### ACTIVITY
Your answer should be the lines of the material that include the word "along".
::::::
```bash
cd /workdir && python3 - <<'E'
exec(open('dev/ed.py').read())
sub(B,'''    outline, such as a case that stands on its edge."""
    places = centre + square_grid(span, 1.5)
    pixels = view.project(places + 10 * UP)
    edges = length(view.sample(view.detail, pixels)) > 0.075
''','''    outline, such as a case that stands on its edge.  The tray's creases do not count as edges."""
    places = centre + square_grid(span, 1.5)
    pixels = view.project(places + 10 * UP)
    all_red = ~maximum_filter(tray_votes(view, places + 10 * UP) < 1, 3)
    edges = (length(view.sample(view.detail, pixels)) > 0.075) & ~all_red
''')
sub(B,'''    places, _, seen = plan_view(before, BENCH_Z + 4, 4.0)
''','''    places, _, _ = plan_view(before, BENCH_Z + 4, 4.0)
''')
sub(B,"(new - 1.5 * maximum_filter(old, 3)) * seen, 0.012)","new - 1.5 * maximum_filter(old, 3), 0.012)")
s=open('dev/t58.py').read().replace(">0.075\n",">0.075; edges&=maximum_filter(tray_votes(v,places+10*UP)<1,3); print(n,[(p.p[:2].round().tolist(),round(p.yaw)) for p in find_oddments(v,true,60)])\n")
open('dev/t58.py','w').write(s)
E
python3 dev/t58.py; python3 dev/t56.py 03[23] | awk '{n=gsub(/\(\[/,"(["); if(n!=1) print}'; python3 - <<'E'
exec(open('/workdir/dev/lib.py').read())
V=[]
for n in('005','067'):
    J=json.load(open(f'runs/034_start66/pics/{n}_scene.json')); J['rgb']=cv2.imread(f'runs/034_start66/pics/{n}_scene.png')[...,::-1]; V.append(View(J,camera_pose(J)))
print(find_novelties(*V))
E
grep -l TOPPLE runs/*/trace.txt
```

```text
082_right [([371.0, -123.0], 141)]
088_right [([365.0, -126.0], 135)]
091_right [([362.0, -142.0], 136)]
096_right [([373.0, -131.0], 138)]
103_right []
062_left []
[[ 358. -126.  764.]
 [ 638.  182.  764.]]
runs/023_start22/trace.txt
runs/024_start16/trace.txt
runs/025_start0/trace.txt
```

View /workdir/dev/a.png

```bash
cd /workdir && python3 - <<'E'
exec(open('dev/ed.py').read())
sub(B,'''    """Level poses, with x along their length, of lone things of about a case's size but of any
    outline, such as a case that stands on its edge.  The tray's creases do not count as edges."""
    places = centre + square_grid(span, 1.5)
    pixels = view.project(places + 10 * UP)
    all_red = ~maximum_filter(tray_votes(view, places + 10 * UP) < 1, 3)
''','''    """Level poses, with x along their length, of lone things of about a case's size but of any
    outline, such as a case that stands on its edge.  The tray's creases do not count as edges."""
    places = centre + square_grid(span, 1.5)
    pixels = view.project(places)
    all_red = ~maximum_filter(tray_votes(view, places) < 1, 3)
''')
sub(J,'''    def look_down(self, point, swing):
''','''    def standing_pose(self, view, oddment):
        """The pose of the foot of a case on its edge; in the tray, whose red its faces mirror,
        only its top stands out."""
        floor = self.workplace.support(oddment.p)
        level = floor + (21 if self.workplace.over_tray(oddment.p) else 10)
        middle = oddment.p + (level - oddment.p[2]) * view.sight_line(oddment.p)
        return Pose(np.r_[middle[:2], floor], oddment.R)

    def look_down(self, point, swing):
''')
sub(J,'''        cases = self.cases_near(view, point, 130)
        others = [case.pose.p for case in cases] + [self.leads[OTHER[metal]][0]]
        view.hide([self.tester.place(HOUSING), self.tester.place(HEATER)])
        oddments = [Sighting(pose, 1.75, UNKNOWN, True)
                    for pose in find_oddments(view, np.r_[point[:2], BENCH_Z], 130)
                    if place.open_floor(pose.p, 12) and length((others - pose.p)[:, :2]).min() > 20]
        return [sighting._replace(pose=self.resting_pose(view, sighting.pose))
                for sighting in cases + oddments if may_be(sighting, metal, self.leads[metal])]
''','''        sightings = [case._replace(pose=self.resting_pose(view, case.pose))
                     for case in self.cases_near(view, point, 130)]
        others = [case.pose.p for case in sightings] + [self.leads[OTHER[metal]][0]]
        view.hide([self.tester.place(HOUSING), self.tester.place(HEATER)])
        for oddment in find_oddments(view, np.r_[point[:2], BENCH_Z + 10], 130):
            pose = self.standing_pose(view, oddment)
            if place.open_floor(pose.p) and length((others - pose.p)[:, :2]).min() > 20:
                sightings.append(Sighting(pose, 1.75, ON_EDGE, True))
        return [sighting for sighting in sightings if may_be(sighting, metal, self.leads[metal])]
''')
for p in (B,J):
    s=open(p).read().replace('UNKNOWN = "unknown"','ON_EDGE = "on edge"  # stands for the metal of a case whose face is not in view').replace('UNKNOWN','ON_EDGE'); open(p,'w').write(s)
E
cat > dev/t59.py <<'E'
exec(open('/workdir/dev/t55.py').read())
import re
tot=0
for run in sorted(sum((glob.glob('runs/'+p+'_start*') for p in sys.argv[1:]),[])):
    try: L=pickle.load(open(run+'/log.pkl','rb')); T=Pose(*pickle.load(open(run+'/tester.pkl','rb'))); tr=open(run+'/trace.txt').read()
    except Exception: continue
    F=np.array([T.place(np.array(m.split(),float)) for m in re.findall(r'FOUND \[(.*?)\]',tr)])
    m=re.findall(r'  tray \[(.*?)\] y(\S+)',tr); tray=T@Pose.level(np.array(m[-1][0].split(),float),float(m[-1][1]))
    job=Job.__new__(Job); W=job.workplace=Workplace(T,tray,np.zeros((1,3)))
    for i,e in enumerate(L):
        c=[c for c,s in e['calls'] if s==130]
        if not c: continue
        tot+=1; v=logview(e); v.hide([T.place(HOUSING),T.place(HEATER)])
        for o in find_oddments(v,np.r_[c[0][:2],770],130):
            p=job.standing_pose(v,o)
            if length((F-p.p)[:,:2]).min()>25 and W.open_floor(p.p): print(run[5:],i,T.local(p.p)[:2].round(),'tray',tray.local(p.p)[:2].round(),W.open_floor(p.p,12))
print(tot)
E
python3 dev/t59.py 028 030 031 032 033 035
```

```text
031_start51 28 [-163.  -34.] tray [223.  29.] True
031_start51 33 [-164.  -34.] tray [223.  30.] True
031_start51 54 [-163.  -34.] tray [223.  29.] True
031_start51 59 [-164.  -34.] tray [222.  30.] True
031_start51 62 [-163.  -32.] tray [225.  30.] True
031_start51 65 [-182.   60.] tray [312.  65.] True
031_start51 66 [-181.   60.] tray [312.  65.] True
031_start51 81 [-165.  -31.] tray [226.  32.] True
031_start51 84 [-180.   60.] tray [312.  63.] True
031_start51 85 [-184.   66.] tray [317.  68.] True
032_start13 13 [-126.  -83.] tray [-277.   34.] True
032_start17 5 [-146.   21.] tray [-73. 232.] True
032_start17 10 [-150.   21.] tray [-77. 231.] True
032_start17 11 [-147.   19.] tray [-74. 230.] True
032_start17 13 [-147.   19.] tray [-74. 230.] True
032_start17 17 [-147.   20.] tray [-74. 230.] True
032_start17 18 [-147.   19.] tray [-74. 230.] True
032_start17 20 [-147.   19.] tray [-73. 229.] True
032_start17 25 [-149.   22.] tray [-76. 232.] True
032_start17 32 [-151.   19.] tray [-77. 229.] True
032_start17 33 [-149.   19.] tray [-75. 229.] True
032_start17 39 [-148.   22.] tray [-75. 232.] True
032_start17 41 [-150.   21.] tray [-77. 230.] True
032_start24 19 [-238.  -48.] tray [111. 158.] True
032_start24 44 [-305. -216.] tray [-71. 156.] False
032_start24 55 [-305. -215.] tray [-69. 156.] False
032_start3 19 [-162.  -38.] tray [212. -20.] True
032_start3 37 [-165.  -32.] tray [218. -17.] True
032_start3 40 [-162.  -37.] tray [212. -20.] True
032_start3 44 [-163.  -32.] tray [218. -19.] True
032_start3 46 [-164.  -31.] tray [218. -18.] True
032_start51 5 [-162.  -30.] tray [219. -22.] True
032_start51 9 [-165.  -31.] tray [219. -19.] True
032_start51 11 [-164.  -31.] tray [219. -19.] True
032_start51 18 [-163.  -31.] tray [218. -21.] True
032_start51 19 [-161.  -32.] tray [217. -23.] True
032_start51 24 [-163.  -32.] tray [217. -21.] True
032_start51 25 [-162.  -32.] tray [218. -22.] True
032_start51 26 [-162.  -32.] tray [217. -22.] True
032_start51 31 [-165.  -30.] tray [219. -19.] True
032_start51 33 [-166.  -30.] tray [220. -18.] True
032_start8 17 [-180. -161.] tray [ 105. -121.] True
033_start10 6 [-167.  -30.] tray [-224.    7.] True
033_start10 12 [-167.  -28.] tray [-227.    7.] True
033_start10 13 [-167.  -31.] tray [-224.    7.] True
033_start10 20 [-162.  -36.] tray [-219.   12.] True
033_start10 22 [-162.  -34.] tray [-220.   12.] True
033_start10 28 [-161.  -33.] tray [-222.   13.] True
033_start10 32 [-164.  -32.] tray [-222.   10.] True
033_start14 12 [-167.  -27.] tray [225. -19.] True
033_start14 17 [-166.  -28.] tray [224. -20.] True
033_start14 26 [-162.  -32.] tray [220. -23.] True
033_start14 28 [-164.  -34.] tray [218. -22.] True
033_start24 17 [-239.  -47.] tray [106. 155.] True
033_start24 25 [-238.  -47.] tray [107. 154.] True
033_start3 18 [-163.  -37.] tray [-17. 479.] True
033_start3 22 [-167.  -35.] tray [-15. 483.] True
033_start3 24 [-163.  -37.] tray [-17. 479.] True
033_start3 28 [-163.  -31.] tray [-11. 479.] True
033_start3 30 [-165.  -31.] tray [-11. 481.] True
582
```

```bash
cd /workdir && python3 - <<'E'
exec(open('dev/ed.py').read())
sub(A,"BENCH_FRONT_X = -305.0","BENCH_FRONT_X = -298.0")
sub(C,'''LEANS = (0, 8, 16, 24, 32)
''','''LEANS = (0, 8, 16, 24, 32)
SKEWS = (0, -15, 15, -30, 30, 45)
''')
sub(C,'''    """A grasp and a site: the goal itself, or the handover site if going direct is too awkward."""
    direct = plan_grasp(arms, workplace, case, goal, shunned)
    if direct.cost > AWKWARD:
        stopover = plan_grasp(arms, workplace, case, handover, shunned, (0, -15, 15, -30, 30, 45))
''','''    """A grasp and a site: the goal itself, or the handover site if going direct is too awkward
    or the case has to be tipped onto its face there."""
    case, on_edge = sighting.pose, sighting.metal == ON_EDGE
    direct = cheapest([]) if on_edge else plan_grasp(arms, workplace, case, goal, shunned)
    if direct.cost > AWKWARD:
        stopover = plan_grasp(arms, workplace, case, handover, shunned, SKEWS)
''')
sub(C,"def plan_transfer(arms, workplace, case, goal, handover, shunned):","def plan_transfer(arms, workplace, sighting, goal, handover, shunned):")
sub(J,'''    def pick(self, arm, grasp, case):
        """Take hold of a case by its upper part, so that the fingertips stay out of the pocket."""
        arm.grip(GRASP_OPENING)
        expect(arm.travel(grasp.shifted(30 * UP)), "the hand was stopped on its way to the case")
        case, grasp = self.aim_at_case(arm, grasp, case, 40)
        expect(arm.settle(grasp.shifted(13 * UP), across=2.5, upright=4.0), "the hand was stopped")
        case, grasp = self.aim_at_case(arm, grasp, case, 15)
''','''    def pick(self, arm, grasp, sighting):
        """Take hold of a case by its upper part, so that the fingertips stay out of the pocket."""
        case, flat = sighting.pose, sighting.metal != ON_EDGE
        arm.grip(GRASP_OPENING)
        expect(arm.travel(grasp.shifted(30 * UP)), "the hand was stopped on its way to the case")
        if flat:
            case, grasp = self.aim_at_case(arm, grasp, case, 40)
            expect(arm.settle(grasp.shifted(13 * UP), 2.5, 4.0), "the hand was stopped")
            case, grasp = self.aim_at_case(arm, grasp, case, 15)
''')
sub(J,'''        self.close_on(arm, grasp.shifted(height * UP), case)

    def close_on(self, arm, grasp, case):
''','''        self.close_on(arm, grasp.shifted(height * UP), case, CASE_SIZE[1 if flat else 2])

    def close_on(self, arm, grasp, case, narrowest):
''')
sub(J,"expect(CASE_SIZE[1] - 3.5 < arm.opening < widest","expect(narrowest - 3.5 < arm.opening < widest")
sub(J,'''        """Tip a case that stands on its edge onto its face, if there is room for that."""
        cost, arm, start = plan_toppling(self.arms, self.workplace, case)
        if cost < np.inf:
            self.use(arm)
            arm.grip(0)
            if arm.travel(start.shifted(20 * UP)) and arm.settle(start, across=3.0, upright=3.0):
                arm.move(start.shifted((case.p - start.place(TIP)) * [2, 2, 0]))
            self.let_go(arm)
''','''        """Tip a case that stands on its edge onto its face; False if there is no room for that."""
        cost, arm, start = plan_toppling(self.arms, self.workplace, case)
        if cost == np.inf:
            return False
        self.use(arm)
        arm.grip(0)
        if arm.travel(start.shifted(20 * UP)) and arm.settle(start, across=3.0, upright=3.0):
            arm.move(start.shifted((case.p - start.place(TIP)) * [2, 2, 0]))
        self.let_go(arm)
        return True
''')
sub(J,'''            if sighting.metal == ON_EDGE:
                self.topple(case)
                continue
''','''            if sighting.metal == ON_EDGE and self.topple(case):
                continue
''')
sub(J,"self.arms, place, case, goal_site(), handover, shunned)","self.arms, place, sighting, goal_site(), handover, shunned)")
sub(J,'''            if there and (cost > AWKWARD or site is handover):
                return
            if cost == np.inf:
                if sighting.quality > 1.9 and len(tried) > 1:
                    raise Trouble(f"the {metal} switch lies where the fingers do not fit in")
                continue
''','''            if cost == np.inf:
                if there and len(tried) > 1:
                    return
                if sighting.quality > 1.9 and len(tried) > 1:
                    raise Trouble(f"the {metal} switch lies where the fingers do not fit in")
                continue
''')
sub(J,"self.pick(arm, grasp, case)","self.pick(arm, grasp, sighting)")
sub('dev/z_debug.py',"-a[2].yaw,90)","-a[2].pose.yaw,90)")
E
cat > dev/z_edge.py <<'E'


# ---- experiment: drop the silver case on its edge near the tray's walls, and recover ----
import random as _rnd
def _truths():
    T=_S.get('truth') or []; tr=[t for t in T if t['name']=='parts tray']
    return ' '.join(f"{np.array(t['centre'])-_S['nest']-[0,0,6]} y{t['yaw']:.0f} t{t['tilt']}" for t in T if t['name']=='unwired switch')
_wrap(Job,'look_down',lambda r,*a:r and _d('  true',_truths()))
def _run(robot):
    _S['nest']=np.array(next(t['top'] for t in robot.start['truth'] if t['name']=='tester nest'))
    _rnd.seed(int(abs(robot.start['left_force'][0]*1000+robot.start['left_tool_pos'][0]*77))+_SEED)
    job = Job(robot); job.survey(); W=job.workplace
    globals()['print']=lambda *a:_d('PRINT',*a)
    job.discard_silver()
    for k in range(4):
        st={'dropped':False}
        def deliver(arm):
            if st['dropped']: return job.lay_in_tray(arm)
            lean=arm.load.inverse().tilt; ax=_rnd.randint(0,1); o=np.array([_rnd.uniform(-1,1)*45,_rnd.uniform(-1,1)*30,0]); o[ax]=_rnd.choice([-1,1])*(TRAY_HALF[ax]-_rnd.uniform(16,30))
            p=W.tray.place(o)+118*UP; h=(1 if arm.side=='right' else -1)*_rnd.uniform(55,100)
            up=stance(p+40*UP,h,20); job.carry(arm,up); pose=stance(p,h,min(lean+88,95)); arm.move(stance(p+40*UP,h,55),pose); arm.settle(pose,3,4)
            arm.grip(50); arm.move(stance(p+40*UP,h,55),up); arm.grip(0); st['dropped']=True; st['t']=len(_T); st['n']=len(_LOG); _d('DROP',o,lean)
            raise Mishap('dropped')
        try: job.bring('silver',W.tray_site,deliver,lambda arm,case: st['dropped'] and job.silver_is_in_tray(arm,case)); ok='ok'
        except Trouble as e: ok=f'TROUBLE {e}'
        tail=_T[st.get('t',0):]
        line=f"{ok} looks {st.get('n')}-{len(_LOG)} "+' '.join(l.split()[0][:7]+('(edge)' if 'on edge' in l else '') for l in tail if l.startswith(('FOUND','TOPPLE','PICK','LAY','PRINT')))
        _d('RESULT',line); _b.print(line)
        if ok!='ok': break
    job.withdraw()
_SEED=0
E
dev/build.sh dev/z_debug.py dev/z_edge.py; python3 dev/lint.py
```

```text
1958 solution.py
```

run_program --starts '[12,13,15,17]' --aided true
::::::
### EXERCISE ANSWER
sub(B,'''    """Level poses, with x along their length, of lone things of about a case's size but of any
''','''    """Level poses, with x along their length, of lone things of about a case's size but of any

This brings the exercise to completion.